Se os fundadores tentam se manter na operação eles acabam tirando a autonomia e agilidade dos gestores de linha na tomada de decisão. Ao mesmo tempo, a participação na operação tira o tempo da alta administração dos assuntos estratégicos e de gestão do negócio.
A combinação de perda da diferenciação com um papel mal definido da alta administração leva ao declínio de resultados e presença de mercado. O problema é que nesse ponto o tamanho e custo da empresa não conseguem ser mantidos com uma receita em declínio.
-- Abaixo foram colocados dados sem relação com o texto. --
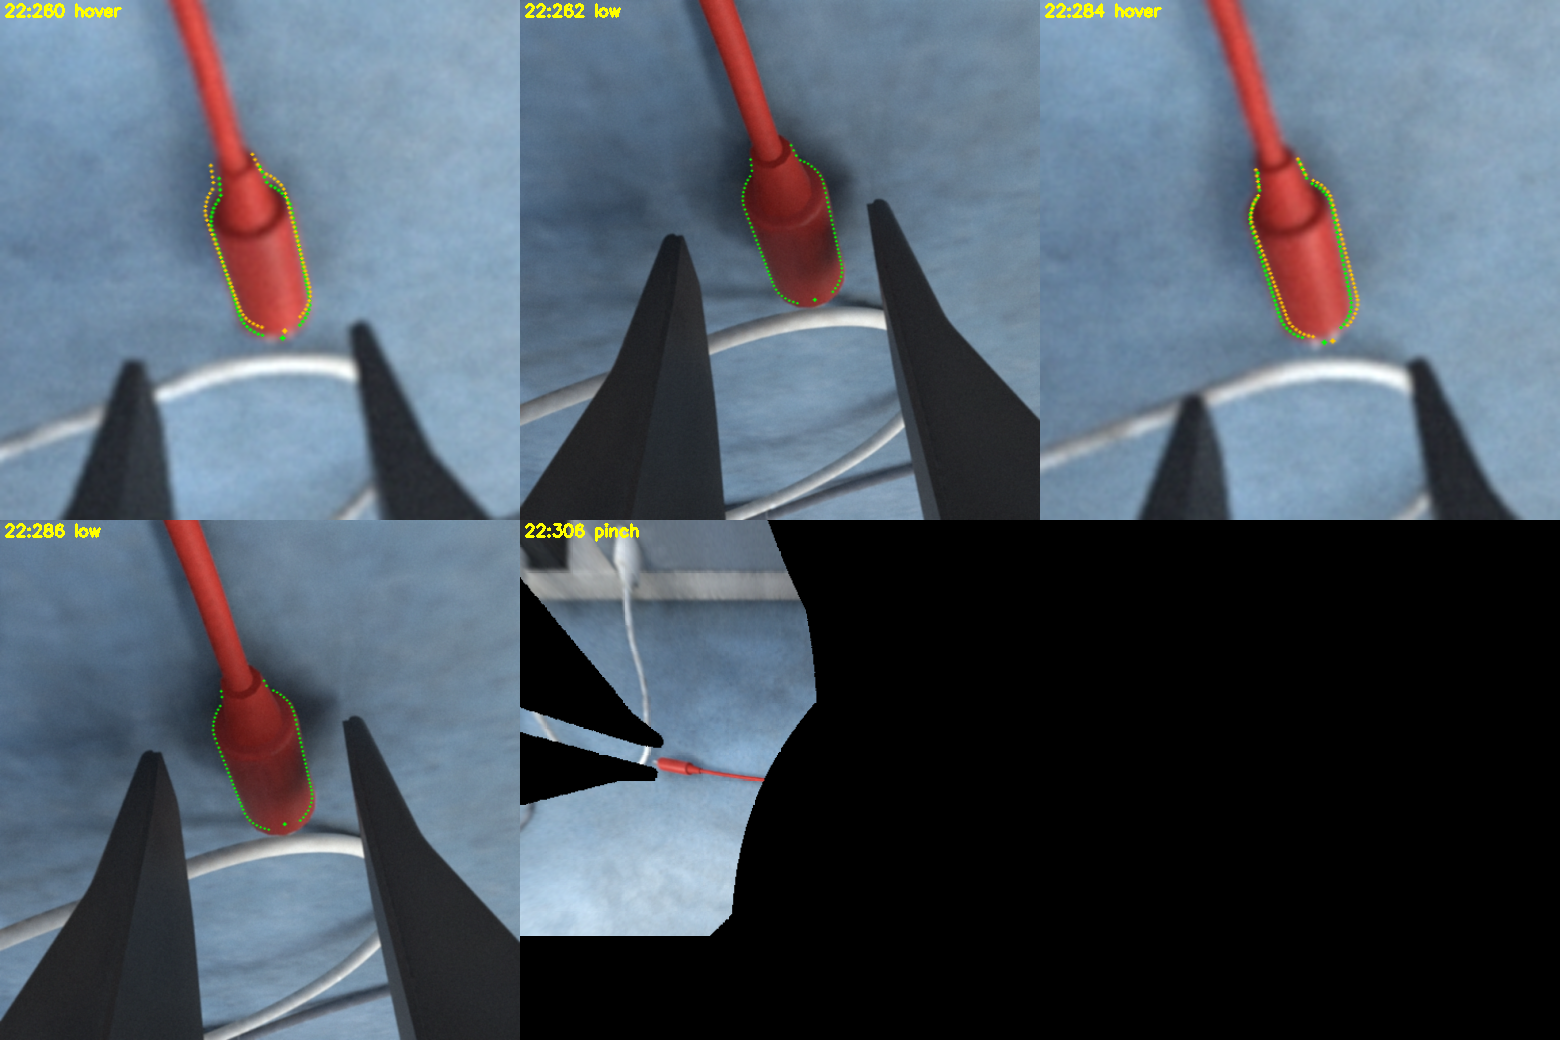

O resultado é o colapso aparentemente inexplicável de uma empresa que parecia ser destinada ao sucesso. ⠀
O grande diferencial das empresas que sobrevivem ao ciclo de crescimento é a capacidade dos fundadores de multiplicarem a cultura e valores empresariais e formarem uma equipe que continue o seu bom trabalho. A continuidade não se dá pela repetição do passado. Para a sobrevivência ao longo do tempo é necessário preservar os valores que sedimentam o negócio e adotar o aprendizado contínuo e inovação para liderar ou se adaptar às mudanças.
O ciclo de declínio não está limitado apenas às novas empresas que crescem rápido. Empresas consolidadas e com sucesso há décadas também podem mergulhar no ciclo negativo. Isso ocorre quando o negócio não consegue se adaptar às mudanças de mercado, tecnologia, regulamentação ou sociais. Mudanças drásticas no cenário competitivo podem levar uma empresa estabelecida a retornar à condição de nova no mercado. Talvez o exemplo mais claro dessa condição trágica seja a Kodak.

Infelizmente é comum ver fundadores que querem continuar a se comportar numa grande empresa com se ela ainda fosse um pequeno negócio. Eles atuam de forma centralizadora e não dedicam a atenção devida às novas demandas do mercado e do negócio.
Para evitar o ciclo negativo descrito acima, uma das responsabilidades principais da alta administração deve ser a de formar líderes e sucessores e propagar os valores, princípios e competências que fazem a empresa única e diferenciada.
Um ponto adicional para você refletir. Estes dois ciclos positivos e negativos existem só na vida das empresas ou acontecem na vida profissional de uma pessoa também? Um profissional pode ter ascensão na carreira e entrar em declínio devido ao próprio sucesso?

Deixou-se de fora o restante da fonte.